Five teams are within three games of the East's No. 1 seed: Chicago, Miami, Philadelphia, Cleveland and Milwaukee. On the flip side, the No. 5 Bucks are only one game up in the loss column on the No. 7 Raptors.

Could you imagine the defending champions having to go through the play-in bracket just to make the playoffs? 

Cleveland is the team to watch here. They have the league's third-easiest remaining schedule and are just two games back of the No. 1 seed. Nobody considers the Cavs a contender. For the record, I'm one of those people. But we're seven weeks from the start of the playoffs a Cleveland is right there. 

To me, this is awesome. The NBA has always been too predictable, and this season nobody can honestly tell you they have any idea what is going to happen. The Nets are currently a play-in team and they could realistically win it all. To say the conference title race is wide open would be an understatement. The East playoffs are going to be a party, and positioning starts now. 

9. Hawks trying to avoid disaster

It's now or never for Atlanta. To come within two games of the Finals only to fall into the lottery the very next season would be a disaster. And it's right on the cusp of happening. The Hawks come out of the break clinging the No. 10 seed, the final play-in spot, one game up on the No. 11 Wizards

We know the deal with the Hawks. They're an elite offense and a terrible defense.

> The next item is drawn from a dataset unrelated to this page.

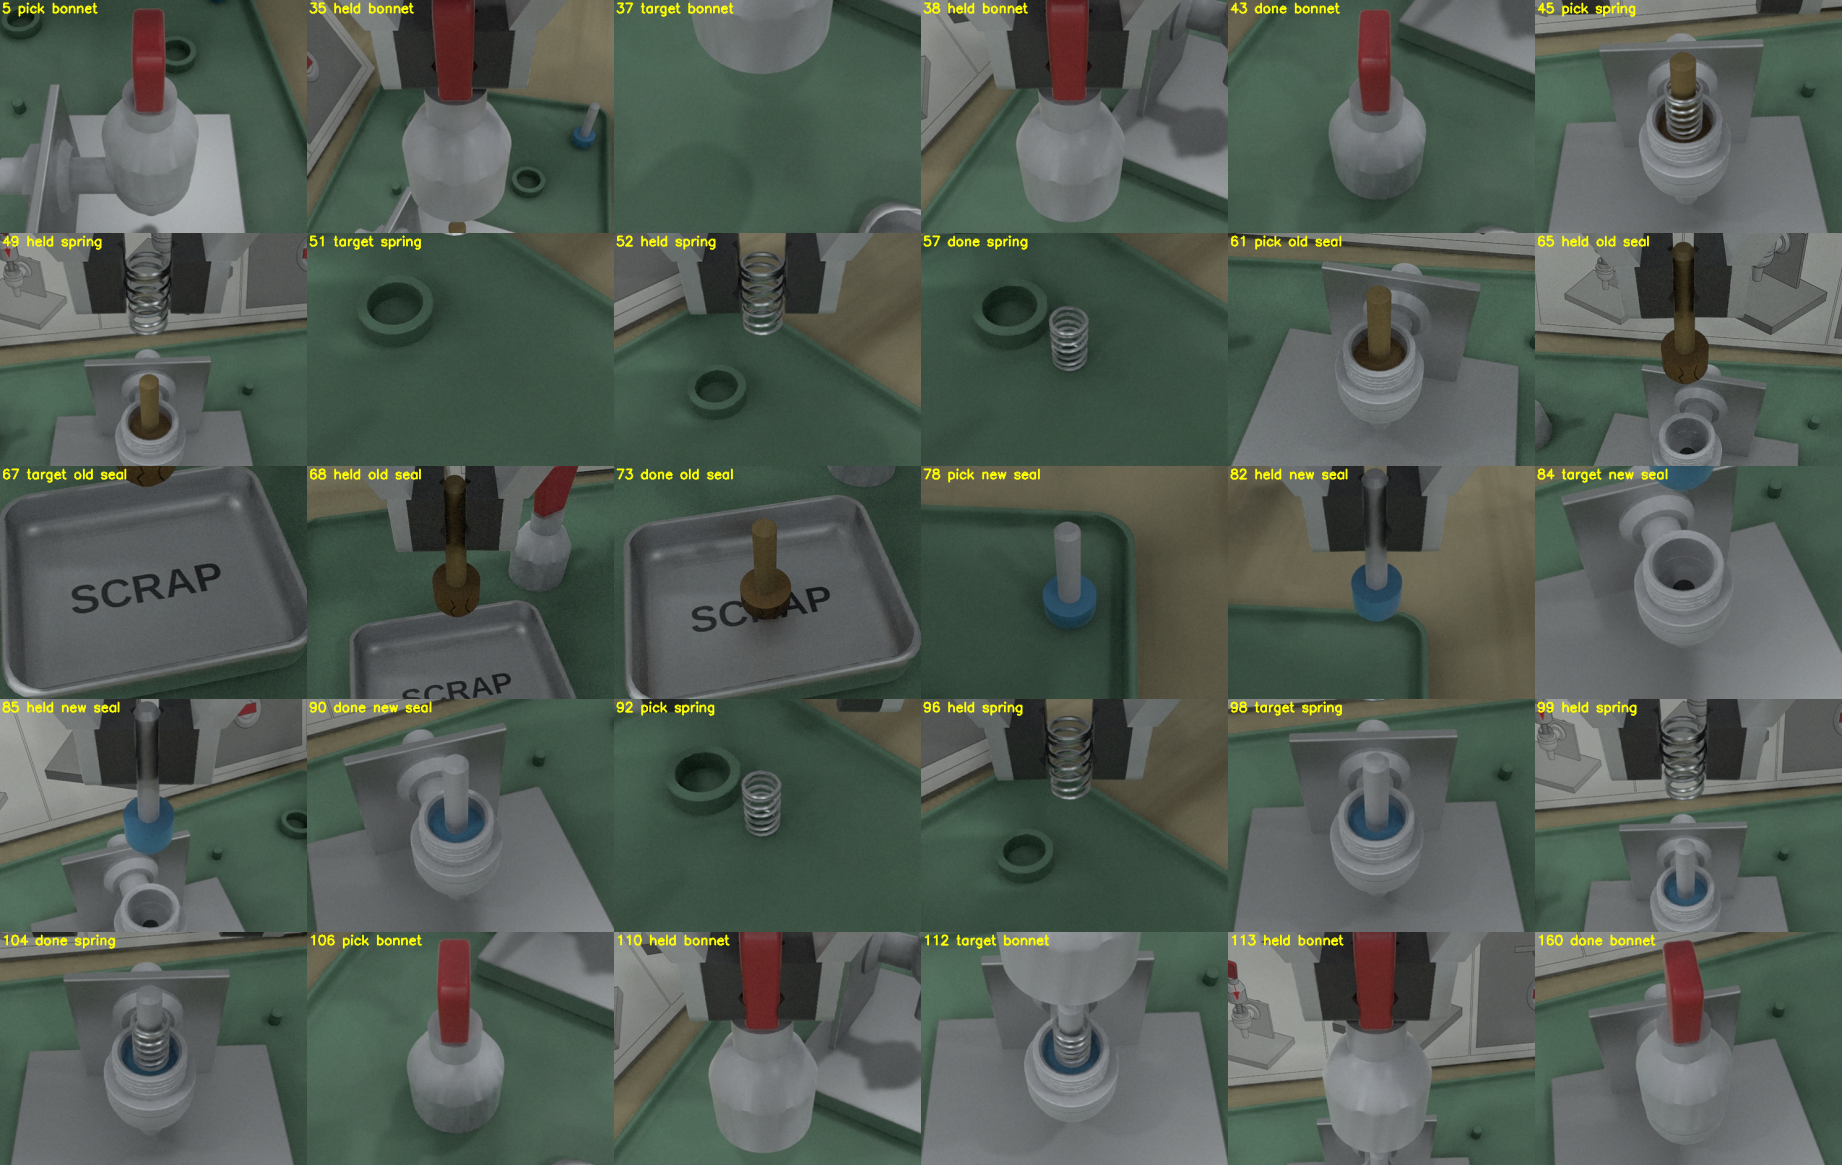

They feel a lot like the Lillard-McCollum Blazers in that if they can just find a way to be average defensively, they're dangerous. That's what got them on their run in last year's playoffs, but we're seeing now the power of matchups. They played two very offensively flawed teams in the postseason in the Knicks and the Sixers. The Hawks weren't as good as they looked defensively during that run. 

But they don't have to be this bad, either. Clint Capela has to have a good defensive stretch run, and he's capable. I'd like to see more time for Onyeka Okongwu with Trae Young/offensive-oriented lineups. John Collins needs to get back from his foot strain and have a great closing stretch. 

Kevin Huerter has been good. De'Andre Hunter should make a defensive difference. The pieces make a lot of sense for the Hawks. I wasn't alone in calling them a contender this season. They haven't put anything together yet this season, but there's still a chance. If Atlanta can get hot to close the season and make it through the play-in, that is not a team that a potentially vulnerable 1- or 2-seed is going to want to play in the first round. 

10. Wild-card Nuggets

Denver is three games back of the No. 3 seed with the easiest remaining schedule. This becomes a lot more interesting when you consider Jamal Murray and/or Michael Porter Jr. could be coming back before the playoffs. If both those guys come back and are even close to the players we know they can be, Denver becomes a legit threat to win the West and compete for a title. Nikola Jokic, for my money, has been the MVP to this point. Nobody is talking about the Nuggets. If they make a run over the final stretch and get their second- and third-best player back, that will change.